Таким образом, повесть И. С. Шмелёва «Богомолье» представляет собой каноническую трансформацию древнерусского жанра хождений. С одной стороны, здесь сохраняется первоначальный канон: в произведении представлен особый хронотоп святой дороги, композиция не претерпевает значительных изменений: несмотря на вынужденные изменения по форме, все смысловые звенья сохраняют древнюю семантику. Неизменными остаются и некоторые стилистические приемы, наполняющие язык повести особым звучанием. С другой стороны, в тексте произведения нашли отражение и более поздние жанровые черты. Этот вид трансформации можно оценивать двояко. Например, изменяется предмет повествования (не Святая земля, а русский монастырь), но при этом новый предмет повествования непосредственно связан с первоначальным, и является своеобразной его вариацией. В пейзажных зарисовках сохраняются древние традиции описания природы только как рамки для восприятия главного — духовного процесса восхождения и преображения. В то же время они не лишены психологизма, что является уже более поздней чертой. Сама фигура автора неоднозначна: имплицитный автор появляется редко, герой-повествователь не может в силу своего возраста передать все переживания богомольца, поэтому ему вторят взрослые герои произведения. Функция рассказчика передается от одного героя к другому, таким образом, автор только «присутствует», а каждый герой говорит сам за себя. Так, почти в середине XX в. возрождается жанр древнерусской литературы.
Литература
1. Есаулов И. А. Поэтика литературы русского зарубежья: Шмелёв и Набоков: два типа завершения традиции // Категория соборности в русской литературе. Петрозаводск: Изд-во Петрозаводского ун-та, 1995.

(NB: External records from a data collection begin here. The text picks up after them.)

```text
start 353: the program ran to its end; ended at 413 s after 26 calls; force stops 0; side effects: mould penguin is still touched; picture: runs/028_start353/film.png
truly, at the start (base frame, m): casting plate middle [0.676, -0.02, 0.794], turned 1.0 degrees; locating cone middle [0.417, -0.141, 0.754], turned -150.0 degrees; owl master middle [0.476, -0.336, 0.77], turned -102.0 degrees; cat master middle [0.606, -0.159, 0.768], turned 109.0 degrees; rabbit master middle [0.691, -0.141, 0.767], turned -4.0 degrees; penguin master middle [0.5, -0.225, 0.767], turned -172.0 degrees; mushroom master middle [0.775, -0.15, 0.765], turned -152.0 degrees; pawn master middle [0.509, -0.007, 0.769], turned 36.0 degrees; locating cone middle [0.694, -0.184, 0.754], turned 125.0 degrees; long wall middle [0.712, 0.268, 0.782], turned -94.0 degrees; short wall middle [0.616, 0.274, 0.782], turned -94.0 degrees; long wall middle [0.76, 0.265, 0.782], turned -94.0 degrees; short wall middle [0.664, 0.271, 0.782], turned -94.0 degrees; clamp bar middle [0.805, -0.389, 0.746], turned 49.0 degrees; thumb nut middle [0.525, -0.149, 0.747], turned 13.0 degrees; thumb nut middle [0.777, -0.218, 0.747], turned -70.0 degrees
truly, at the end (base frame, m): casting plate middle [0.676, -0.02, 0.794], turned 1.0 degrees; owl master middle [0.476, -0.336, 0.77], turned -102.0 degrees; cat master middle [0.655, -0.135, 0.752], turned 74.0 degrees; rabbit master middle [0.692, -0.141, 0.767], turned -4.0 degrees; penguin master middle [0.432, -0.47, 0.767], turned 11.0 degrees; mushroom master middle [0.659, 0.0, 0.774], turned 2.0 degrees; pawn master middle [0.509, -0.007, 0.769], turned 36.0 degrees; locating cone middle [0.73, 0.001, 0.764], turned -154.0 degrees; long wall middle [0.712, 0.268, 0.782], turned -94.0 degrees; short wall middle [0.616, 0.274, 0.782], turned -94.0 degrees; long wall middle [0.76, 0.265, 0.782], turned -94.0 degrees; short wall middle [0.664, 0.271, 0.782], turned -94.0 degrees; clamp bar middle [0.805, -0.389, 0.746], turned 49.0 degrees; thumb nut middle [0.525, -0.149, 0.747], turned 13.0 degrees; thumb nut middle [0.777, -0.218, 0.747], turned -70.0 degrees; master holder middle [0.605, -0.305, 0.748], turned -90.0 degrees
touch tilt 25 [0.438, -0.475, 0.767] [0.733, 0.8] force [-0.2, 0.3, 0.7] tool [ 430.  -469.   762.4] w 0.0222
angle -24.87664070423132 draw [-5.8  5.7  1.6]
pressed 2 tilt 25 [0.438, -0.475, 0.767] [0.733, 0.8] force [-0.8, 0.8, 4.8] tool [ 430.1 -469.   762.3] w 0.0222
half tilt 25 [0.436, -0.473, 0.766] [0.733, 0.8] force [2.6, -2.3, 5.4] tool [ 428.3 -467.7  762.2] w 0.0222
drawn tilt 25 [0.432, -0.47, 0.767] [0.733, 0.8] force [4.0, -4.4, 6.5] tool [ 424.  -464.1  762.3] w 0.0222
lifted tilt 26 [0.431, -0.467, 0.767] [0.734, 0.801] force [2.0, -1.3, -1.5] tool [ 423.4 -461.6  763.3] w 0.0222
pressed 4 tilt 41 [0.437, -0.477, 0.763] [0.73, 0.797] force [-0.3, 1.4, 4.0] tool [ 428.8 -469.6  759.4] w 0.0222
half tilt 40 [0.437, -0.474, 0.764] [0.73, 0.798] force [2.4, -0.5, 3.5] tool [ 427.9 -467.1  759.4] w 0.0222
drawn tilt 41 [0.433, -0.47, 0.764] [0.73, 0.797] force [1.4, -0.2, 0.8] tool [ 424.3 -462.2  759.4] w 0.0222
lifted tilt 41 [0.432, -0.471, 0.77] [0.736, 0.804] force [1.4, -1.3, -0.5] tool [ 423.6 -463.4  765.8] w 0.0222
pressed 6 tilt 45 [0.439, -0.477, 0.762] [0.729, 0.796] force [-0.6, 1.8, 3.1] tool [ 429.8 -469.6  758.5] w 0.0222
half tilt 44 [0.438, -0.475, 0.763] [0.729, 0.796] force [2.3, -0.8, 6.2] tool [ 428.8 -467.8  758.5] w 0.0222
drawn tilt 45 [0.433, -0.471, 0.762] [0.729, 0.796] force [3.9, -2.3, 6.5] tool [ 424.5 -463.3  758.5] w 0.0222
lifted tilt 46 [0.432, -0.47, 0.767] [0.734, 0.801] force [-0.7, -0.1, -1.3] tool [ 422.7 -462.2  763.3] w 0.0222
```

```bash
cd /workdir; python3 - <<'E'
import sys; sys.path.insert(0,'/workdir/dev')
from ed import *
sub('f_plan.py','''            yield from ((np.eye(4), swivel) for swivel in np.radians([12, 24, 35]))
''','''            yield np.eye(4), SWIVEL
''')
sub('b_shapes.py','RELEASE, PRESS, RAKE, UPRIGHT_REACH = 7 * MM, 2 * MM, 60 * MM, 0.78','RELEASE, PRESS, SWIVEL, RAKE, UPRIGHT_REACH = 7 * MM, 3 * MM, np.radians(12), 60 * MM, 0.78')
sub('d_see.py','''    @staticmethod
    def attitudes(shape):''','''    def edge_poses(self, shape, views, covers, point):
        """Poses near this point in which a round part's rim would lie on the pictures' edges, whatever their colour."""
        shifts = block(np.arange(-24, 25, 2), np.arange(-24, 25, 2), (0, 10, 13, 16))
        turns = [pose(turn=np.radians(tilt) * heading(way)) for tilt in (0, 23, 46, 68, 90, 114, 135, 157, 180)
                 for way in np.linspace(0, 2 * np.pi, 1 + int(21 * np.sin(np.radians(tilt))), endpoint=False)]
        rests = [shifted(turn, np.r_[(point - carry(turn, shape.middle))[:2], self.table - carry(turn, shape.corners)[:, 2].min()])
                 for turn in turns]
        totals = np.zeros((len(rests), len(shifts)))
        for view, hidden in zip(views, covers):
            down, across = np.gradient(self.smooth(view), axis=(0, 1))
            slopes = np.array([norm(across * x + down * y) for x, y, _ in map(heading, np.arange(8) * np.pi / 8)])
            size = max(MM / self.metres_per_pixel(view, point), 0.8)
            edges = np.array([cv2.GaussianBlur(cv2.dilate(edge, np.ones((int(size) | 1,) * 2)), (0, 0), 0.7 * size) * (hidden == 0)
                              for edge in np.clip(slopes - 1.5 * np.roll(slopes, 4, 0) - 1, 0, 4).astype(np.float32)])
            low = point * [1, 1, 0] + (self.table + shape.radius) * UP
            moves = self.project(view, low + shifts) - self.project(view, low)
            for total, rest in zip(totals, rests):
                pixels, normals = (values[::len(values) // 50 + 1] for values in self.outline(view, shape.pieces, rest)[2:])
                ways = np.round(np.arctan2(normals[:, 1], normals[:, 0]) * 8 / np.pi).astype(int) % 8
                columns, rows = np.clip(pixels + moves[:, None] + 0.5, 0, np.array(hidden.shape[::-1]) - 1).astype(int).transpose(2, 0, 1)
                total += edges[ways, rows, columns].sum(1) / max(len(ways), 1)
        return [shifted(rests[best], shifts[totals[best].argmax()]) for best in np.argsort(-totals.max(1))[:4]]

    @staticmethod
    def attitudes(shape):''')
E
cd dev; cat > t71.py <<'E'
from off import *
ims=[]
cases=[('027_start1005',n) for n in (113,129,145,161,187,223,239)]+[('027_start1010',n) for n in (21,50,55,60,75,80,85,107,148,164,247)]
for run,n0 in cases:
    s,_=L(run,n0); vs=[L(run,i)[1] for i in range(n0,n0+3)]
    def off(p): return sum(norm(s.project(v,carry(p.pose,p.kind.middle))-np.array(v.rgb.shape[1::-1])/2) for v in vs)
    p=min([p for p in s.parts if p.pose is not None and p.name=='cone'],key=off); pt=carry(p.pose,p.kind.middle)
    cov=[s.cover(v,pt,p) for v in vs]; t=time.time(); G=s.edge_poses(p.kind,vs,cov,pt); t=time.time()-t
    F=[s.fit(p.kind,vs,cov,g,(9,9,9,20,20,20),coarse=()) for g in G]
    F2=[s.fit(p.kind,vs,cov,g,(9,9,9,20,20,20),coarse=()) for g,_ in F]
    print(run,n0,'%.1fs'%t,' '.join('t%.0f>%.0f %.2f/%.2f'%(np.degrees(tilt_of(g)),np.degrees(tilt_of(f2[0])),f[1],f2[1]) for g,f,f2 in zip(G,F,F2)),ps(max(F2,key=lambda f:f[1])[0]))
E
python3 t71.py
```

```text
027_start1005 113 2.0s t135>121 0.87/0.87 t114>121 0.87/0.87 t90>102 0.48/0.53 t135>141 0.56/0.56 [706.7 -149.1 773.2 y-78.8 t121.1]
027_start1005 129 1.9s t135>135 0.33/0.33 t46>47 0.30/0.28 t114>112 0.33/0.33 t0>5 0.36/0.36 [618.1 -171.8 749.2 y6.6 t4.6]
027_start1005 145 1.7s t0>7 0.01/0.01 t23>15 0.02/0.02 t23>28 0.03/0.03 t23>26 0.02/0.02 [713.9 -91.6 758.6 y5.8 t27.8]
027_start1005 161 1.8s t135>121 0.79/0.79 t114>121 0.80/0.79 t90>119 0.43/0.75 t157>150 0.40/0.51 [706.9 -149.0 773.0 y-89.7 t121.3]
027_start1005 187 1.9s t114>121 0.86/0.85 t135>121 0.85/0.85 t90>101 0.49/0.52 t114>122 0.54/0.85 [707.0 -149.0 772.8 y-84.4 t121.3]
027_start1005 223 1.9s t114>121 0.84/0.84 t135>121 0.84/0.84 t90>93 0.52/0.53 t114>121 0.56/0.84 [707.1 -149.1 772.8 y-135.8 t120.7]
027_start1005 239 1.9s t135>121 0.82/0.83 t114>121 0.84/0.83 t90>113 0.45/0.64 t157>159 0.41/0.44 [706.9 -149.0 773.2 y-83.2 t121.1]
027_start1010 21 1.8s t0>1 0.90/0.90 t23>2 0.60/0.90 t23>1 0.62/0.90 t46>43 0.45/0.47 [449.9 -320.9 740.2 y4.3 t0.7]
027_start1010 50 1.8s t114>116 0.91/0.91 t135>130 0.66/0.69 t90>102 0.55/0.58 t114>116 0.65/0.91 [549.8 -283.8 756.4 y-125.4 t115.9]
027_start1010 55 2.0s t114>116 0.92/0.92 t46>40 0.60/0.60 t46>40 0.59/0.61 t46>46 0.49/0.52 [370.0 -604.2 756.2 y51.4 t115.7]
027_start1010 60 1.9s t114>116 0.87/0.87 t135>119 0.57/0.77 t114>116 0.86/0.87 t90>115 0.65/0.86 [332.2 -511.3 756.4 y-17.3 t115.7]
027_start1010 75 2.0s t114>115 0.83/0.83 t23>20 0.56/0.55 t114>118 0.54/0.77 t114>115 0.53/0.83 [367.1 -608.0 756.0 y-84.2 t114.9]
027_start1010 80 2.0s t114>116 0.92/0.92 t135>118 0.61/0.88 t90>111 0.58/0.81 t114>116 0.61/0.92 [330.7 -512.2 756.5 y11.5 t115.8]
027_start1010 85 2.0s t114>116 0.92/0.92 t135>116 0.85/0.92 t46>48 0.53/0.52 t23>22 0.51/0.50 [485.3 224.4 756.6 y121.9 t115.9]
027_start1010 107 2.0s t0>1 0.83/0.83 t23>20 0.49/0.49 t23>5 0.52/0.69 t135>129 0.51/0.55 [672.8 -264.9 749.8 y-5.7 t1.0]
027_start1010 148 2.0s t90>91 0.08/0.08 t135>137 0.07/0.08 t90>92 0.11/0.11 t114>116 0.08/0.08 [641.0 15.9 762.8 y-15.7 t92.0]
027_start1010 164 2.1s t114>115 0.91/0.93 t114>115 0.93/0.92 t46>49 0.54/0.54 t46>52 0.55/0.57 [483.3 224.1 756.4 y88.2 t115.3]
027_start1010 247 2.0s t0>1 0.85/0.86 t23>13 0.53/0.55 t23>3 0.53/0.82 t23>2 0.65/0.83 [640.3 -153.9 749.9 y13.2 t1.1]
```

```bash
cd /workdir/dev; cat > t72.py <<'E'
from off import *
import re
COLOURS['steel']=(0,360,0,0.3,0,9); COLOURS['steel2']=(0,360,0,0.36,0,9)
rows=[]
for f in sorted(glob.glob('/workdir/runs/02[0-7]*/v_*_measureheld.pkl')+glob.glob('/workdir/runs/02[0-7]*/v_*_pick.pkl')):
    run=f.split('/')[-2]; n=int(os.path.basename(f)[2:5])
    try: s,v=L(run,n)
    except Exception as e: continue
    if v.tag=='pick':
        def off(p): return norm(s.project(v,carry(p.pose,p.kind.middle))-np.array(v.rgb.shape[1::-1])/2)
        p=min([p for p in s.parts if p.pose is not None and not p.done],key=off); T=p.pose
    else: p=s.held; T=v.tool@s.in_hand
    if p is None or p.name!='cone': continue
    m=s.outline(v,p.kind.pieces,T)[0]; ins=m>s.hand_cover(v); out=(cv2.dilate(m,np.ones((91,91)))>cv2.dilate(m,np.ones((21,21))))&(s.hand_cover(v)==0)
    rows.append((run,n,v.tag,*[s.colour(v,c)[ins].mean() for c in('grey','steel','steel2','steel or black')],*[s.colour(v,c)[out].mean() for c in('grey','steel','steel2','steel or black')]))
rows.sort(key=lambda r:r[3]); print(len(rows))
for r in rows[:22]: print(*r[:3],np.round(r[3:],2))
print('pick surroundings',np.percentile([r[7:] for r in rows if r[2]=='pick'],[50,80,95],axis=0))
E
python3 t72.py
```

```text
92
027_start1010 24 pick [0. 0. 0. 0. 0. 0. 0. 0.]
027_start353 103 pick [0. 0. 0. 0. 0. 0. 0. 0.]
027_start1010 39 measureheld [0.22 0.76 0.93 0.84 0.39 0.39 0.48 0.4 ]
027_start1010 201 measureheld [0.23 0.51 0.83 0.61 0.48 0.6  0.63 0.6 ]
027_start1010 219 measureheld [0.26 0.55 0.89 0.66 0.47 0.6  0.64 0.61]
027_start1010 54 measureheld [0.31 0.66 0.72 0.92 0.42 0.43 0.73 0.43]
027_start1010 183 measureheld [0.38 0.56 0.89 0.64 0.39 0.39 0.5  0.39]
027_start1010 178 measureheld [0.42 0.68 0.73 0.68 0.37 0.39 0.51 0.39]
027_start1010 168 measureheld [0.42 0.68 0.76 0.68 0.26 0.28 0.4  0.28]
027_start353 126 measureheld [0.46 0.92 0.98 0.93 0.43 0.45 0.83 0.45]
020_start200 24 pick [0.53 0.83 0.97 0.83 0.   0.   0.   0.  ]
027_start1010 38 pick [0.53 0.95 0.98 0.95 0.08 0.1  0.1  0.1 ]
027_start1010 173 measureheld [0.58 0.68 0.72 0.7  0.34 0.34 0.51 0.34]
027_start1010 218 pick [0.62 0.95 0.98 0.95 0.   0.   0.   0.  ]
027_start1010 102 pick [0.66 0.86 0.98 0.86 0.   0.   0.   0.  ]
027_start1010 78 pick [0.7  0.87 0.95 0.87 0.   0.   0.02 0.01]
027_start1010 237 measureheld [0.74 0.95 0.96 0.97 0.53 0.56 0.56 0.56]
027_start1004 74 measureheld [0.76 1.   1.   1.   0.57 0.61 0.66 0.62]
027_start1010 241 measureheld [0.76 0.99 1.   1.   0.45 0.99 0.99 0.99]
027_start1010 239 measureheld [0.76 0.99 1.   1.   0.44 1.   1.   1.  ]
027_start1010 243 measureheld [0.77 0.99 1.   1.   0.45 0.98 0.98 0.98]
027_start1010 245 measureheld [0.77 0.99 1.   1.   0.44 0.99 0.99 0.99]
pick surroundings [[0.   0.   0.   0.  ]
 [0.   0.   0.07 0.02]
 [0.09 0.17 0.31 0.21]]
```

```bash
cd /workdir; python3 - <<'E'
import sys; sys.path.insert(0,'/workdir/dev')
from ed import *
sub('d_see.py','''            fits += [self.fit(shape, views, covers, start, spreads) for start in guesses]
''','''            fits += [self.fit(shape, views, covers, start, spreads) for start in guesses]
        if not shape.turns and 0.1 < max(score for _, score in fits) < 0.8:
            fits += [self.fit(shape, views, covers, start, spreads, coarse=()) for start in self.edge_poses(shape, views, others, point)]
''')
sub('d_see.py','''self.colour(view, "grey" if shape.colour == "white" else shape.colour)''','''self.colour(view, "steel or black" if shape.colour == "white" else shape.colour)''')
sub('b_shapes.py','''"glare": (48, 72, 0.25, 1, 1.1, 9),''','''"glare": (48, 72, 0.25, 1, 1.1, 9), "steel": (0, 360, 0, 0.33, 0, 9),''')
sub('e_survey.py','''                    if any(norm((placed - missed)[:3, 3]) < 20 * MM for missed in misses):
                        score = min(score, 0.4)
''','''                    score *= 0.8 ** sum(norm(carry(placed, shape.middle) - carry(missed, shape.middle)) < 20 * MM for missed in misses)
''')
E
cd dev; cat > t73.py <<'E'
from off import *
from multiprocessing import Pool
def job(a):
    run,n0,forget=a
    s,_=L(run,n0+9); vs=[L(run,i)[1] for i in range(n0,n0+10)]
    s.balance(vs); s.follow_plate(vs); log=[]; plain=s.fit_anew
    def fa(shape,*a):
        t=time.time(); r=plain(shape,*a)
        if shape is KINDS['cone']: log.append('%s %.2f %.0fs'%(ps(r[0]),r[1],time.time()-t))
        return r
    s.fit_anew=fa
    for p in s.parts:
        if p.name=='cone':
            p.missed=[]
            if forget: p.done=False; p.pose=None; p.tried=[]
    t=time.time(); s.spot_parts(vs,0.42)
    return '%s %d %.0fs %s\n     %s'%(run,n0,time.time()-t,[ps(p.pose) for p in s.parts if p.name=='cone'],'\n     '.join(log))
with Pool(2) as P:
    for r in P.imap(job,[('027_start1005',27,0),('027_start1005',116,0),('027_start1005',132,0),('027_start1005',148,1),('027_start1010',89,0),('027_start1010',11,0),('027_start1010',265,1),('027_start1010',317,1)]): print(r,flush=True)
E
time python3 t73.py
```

2. Гладкова О. В. Хожение // Литературный энциклопедический словарь терминов и понятий / Под ред. А. Н. Николюкина. М.: НПК «Интелвак», 2001. С. 1068-1069.
3. Глушкова Н. Б. Паломнические «хожения» Б. К. Зайцева: Особенности жанра: Автореф. дис. ... канд. филол. наук. М., 1999.
4. Прокофьев Н. И. Древнерусские хожения Х11-ХУ вв. (проблема жанра и стиля). М., 1970.
5. Черников А. П. Серебряный век русской литературы. Калуга, 1998.
6. Ильин И. А. О тьме и просветлении: книга художественной критики: Бунин — Ремизов — Шмелёв // Ильин И. А. Собрание сочинений: В 10 т. Т. 6. Кн. 1. М., 1996.
7. Руднева Е. Г. Цветовая гамма в свете иконописной традиции // Заметки о поэтике И. С. Шмелёва. М., 2002.
Статья поступила в редакцию 17 сентября 2009 г.